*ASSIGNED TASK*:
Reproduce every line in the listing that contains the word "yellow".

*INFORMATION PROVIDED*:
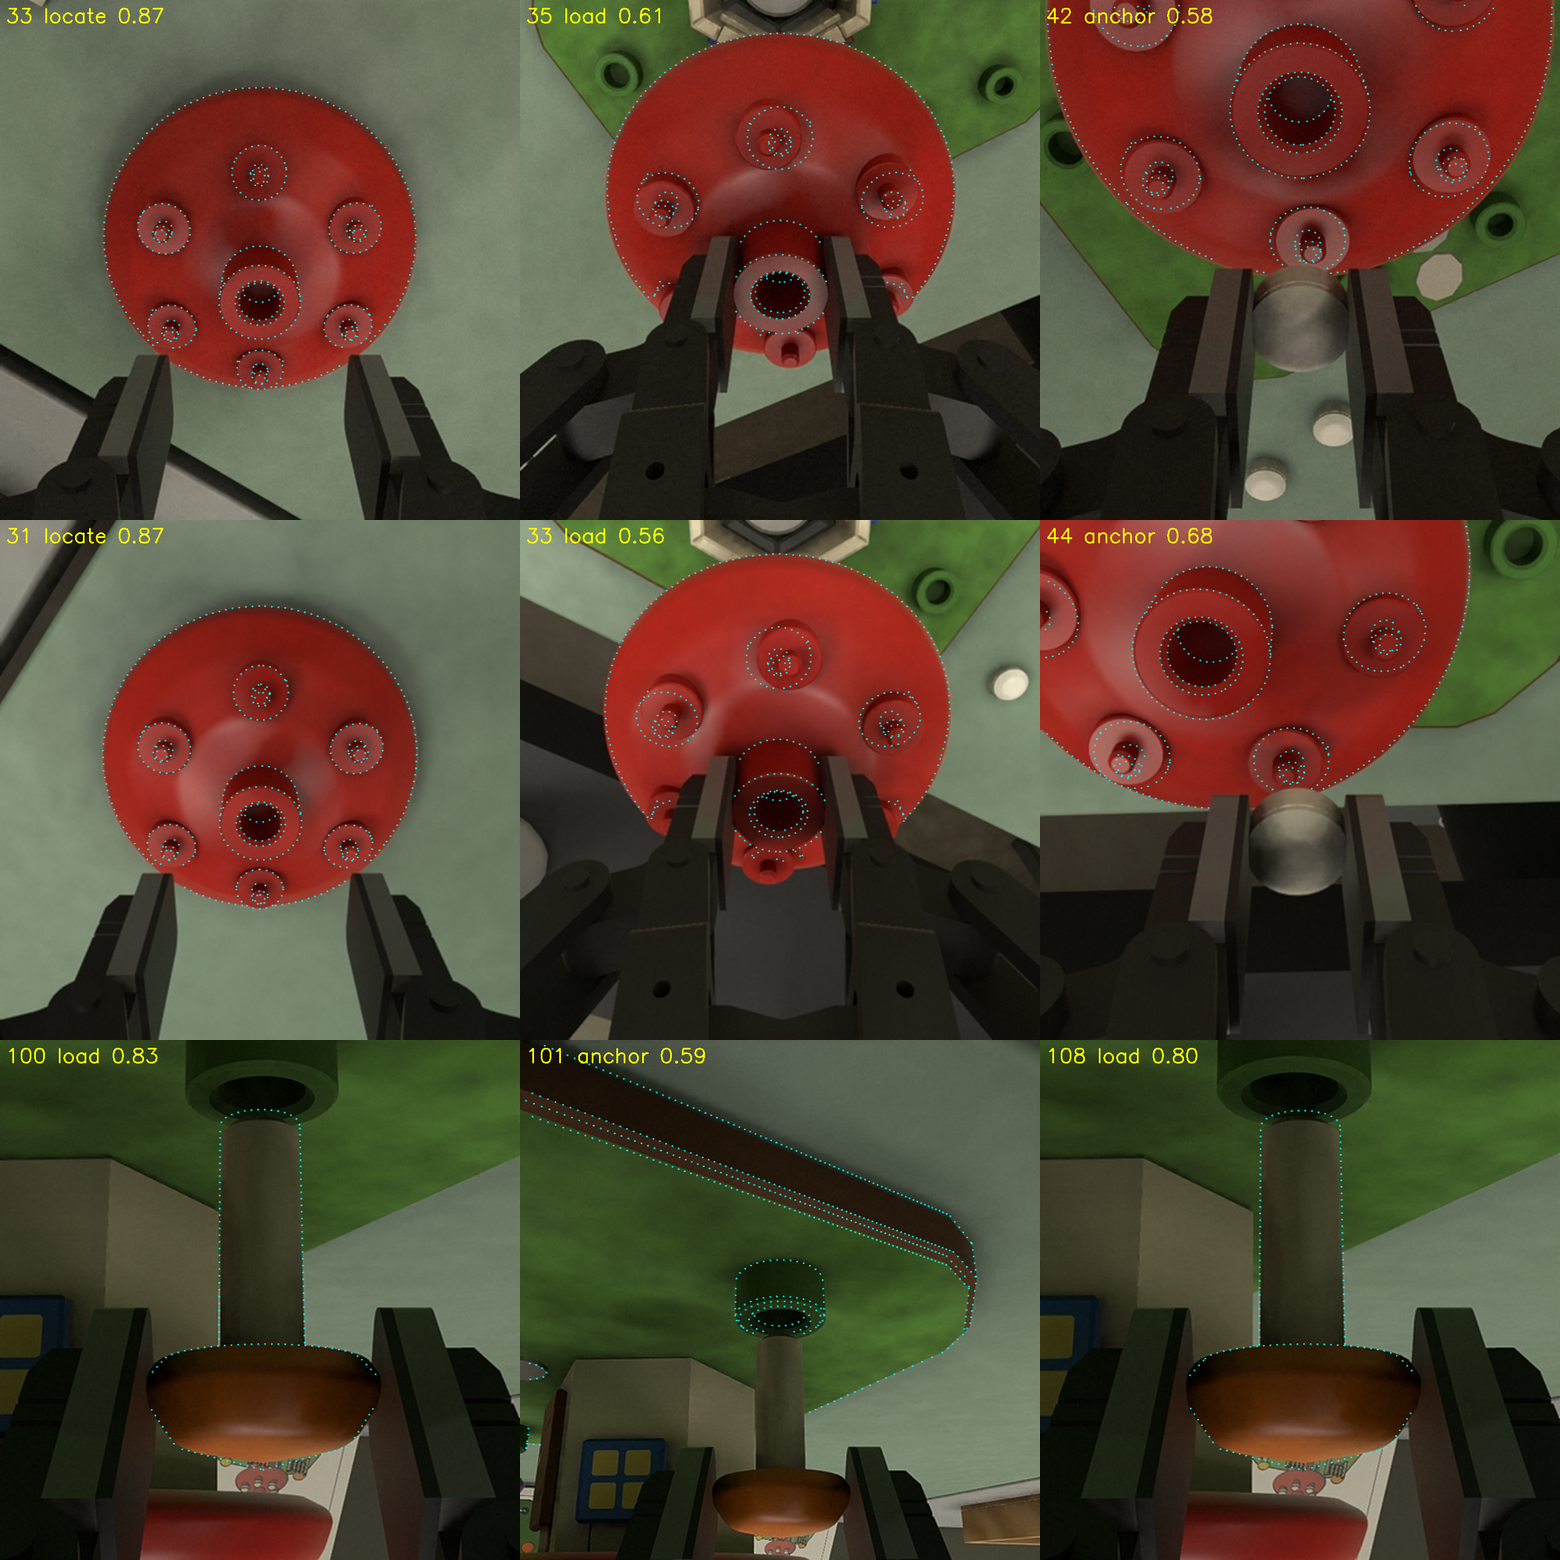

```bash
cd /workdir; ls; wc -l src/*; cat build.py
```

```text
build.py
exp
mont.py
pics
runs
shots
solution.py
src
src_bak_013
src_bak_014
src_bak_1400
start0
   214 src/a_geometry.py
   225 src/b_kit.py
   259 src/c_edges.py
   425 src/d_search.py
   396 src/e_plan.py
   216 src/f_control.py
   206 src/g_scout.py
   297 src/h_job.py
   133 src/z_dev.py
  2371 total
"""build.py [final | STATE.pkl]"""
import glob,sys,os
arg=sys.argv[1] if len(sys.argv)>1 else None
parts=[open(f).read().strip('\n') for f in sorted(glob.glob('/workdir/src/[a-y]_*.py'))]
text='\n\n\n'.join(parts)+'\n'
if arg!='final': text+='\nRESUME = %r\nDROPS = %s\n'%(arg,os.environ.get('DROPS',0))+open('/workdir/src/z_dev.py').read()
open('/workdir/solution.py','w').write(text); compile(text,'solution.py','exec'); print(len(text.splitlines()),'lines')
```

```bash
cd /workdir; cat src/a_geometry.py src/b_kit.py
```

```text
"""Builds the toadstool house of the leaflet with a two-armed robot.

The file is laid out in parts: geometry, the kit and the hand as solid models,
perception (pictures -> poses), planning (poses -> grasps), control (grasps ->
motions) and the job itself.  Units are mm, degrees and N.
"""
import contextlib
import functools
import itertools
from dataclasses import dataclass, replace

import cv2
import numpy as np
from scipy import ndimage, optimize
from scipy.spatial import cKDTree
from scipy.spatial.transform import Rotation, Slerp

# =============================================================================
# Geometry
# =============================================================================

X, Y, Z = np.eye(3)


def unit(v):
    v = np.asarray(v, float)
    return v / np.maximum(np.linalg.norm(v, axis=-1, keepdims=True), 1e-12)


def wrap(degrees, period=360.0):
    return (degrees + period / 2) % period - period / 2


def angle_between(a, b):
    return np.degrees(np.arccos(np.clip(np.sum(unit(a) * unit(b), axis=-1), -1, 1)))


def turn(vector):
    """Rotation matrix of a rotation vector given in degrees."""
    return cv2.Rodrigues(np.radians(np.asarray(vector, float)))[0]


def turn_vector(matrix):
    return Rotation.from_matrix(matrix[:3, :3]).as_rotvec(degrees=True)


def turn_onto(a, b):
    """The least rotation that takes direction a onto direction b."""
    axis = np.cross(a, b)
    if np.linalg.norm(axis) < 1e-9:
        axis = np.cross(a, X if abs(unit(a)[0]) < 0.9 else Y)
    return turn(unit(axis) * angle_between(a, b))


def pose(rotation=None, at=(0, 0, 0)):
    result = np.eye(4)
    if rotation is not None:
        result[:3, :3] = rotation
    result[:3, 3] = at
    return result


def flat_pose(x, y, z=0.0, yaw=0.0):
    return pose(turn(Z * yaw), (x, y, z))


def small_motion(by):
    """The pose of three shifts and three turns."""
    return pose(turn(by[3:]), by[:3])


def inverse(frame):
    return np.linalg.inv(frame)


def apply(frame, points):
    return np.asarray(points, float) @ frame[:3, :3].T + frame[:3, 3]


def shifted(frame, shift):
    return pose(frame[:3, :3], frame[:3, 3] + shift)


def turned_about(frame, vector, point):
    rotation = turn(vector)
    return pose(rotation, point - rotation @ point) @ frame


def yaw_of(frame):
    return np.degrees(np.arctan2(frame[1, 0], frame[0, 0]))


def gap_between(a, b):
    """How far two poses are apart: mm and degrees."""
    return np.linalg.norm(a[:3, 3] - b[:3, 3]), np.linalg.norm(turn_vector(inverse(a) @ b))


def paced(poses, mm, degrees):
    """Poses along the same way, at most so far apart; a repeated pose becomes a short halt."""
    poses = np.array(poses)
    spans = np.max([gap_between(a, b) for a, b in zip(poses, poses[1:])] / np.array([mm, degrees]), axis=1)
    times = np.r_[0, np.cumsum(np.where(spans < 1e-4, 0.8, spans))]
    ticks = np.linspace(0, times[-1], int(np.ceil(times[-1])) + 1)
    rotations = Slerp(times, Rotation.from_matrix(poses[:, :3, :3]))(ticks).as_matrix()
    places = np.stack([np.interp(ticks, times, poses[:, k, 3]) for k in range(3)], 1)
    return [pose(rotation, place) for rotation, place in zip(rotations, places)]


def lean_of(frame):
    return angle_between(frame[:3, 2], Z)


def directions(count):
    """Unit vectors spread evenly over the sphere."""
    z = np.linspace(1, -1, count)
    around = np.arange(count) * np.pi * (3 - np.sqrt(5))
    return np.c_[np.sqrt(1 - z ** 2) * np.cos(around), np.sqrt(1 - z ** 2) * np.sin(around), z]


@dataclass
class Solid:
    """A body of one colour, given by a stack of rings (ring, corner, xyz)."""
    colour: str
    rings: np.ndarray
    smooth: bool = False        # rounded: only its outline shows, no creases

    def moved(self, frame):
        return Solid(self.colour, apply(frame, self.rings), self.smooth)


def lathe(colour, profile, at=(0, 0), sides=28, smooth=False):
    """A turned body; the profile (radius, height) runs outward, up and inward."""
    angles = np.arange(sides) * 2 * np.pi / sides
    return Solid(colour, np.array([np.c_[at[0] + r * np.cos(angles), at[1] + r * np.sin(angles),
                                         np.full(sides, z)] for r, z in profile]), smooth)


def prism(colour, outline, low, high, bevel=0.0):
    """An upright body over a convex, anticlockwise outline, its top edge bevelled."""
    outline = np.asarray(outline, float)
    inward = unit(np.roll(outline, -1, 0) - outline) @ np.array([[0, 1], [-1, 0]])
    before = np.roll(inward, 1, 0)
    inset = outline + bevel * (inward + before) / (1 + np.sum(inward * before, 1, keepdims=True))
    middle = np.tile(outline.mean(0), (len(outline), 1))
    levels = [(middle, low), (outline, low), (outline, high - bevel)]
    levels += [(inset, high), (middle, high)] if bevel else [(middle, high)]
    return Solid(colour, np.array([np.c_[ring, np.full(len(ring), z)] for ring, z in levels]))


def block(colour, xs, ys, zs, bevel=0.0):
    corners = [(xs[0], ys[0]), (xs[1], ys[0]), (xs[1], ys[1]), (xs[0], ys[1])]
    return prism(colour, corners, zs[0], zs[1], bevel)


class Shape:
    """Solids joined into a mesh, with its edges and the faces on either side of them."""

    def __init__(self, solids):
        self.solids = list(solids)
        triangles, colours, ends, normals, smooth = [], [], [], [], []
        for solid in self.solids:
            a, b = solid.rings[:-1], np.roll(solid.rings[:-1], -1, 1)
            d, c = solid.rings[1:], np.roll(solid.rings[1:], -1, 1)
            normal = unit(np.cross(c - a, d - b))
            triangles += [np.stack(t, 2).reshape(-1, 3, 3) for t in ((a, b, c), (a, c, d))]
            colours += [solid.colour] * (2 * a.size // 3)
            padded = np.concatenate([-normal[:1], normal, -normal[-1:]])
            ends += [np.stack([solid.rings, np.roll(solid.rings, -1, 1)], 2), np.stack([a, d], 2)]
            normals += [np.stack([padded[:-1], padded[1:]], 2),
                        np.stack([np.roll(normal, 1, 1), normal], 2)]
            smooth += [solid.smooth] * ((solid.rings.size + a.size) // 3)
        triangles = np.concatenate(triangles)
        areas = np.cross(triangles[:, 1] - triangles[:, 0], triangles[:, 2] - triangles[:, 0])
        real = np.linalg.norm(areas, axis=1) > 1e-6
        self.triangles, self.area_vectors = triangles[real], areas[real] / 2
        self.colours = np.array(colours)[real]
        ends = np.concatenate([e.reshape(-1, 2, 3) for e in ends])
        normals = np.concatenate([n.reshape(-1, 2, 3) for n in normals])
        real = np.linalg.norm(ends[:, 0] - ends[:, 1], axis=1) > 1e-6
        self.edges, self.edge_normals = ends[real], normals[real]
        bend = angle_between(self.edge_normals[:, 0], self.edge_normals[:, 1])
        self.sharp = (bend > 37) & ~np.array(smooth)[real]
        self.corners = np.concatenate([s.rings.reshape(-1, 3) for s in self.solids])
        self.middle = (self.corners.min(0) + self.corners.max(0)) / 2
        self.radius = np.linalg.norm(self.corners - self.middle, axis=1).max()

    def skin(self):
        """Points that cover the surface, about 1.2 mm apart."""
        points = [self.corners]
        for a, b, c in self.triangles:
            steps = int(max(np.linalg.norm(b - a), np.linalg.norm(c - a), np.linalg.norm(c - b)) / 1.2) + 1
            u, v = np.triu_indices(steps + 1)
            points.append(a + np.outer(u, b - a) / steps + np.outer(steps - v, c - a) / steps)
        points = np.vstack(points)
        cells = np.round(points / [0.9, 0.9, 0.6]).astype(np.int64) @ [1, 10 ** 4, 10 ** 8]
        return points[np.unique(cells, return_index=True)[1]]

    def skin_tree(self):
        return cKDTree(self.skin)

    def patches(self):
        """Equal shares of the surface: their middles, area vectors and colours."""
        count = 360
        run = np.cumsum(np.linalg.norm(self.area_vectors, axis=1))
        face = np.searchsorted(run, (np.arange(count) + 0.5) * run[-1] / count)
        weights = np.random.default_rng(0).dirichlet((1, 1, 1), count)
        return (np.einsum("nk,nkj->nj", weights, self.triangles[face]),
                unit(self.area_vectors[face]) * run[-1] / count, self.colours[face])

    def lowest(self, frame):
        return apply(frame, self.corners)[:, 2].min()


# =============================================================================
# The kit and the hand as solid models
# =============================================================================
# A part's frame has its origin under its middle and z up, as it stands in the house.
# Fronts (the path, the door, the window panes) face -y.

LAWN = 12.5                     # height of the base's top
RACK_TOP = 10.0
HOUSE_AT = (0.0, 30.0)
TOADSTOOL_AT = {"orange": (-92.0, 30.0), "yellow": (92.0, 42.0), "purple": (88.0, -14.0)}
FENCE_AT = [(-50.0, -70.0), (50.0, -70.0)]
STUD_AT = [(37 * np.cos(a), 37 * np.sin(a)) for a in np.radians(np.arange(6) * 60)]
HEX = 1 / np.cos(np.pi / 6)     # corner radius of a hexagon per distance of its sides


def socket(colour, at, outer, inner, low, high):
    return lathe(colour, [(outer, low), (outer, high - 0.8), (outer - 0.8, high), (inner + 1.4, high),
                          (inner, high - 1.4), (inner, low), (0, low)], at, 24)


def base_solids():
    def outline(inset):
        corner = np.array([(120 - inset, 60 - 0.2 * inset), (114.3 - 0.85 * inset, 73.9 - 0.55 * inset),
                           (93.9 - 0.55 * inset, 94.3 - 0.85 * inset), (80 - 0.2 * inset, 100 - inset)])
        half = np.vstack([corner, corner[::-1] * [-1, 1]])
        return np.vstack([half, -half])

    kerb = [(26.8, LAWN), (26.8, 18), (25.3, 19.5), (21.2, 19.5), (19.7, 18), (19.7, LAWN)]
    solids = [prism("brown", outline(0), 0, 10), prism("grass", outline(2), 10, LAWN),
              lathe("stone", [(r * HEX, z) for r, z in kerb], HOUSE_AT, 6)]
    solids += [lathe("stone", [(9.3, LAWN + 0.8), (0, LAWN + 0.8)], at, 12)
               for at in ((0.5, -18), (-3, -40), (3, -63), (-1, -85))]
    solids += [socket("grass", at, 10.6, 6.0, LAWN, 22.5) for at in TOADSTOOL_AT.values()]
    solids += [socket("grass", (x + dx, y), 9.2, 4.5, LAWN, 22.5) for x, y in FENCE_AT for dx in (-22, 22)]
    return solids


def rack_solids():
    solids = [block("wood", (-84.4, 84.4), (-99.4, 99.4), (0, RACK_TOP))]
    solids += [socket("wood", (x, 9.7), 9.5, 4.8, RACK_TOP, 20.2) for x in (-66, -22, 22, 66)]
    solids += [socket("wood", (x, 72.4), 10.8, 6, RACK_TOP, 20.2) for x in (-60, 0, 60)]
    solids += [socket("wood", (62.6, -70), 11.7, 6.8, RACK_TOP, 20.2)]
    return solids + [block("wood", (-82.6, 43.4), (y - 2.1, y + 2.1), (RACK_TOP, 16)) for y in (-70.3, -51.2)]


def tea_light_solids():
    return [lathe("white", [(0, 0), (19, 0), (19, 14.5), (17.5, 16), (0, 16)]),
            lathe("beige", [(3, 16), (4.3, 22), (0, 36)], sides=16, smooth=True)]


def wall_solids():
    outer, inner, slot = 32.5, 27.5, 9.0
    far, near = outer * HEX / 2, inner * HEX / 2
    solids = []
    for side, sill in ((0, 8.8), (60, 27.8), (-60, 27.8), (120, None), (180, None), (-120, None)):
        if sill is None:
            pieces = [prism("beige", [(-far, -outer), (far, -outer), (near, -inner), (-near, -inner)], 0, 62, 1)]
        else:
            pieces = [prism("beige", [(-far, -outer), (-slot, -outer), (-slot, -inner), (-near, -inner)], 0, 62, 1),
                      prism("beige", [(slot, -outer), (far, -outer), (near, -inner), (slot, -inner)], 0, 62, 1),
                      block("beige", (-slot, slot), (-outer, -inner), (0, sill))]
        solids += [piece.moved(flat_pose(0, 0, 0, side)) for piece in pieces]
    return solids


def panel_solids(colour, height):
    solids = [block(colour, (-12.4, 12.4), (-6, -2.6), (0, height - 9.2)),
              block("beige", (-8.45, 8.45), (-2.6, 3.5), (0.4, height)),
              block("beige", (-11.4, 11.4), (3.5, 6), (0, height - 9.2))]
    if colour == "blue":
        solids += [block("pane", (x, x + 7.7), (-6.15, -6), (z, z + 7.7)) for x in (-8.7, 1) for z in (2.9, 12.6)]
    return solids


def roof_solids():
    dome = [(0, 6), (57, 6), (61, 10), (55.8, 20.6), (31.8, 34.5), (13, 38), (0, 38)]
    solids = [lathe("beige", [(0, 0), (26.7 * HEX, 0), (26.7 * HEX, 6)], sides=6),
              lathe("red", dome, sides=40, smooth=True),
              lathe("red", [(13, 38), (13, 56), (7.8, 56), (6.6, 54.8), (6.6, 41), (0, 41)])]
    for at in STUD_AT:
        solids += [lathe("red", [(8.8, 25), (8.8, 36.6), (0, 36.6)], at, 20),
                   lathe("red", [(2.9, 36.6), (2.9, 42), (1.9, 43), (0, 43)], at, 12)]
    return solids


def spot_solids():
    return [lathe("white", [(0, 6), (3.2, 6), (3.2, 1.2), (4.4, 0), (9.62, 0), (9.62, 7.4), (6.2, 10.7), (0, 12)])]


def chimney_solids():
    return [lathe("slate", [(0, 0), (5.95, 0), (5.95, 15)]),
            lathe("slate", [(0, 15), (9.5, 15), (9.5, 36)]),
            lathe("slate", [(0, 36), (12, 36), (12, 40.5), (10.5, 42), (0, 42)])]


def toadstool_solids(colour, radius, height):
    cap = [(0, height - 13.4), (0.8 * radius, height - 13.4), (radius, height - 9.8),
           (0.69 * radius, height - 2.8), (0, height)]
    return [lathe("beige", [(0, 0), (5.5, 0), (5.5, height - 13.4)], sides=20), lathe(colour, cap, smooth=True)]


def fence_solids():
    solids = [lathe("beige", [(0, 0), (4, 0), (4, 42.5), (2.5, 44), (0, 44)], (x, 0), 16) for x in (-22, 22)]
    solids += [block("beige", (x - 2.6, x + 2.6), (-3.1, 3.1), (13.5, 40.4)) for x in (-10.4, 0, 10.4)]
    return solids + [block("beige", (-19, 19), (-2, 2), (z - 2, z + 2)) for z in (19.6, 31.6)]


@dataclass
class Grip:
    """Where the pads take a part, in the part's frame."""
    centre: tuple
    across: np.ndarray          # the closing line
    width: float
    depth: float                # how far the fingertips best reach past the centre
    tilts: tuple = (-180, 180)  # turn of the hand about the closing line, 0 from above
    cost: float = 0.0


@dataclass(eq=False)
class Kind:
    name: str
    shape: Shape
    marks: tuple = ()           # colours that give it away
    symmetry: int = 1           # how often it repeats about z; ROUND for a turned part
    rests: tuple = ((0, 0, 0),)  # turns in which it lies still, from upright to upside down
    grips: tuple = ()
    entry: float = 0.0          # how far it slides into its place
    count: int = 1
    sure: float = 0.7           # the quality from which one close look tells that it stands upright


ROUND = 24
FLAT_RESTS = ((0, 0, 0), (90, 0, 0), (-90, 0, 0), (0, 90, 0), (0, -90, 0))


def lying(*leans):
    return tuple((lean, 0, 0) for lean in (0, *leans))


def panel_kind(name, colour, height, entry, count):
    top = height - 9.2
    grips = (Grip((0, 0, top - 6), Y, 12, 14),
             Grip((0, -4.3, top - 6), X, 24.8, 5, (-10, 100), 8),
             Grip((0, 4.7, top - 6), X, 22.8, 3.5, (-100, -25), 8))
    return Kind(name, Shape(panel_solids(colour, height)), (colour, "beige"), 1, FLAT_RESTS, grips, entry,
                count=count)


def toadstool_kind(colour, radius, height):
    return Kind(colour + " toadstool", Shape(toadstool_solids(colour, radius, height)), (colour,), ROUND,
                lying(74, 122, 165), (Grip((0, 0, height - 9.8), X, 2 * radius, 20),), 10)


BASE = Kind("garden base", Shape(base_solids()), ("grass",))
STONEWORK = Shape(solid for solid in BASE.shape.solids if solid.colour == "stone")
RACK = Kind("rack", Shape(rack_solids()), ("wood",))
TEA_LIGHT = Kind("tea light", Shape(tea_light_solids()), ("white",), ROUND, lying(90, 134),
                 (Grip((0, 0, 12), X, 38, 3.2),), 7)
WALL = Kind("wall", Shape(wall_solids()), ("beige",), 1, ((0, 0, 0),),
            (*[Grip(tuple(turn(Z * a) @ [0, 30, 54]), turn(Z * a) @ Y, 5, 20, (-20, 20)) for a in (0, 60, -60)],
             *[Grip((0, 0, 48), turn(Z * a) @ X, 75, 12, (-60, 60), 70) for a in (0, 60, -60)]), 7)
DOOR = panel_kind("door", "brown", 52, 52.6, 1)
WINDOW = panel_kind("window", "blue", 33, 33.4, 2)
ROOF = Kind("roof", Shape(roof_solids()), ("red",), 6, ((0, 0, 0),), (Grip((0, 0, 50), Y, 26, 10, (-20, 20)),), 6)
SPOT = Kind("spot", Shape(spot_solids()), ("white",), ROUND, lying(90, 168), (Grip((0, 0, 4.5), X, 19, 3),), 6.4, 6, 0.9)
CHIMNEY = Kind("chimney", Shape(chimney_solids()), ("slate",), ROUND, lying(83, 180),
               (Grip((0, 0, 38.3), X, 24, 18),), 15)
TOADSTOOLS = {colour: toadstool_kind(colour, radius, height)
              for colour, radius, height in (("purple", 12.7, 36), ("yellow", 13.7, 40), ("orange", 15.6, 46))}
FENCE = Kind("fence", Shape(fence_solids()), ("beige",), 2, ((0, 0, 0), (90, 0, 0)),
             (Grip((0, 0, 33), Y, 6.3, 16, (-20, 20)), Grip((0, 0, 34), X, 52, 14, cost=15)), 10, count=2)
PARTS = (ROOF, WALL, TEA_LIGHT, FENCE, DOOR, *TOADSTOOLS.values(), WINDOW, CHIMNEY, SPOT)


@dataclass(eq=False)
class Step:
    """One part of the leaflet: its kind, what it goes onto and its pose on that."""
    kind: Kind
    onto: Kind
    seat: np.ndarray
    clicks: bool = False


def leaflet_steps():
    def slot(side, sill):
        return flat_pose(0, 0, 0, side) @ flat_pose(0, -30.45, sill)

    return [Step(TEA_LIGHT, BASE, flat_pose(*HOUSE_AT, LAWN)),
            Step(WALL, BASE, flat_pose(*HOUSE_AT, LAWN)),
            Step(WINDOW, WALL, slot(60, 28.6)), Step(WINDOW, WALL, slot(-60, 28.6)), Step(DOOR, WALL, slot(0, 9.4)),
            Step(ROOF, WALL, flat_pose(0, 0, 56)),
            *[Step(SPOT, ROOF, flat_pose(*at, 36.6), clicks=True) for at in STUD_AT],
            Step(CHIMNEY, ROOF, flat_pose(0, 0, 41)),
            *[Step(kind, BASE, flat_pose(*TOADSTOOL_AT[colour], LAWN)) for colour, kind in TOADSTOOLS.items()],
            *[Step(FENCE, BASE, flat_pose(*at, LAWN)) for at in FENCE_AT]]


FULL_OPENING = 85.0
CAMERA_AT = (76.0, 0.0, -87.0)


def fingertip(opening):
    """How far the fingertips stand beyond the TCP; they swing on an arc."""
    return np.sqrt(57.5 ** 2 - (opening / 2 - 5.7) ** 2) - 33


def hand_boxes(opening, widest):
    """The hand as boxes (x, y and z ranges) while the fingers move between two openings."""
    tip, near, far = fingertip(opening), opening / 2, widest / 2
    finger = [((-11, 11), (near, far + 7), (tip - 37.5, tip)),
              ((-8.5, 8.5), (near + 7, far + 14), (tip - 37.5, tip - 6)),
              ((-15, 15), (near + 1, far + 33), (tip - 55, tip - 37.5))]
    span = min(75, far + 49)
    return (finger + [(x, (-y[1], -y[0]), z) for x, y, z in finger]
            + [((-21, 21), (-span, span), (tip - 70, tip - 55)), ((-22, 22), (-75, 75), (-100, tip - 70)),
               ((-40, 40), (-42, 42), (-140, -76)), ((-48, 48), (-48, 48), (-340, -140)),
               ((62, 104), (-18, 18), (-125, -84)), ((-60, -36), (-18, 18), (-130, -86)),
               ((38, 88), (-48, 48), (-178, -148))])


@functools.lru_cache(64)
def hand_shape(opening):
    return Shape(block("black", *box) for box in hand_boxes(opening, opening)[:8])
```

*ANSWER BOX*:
TOADSTOOL_AT = {"orange": (-92.0, 30.0), "yellow": (92.0, 42.0), "purple": (88.0, -14.0)}
              for colour, radius, height in (("purple", 12.7, 36), ("yellow", 13.7, 40), ("orange", 15.6, 46))}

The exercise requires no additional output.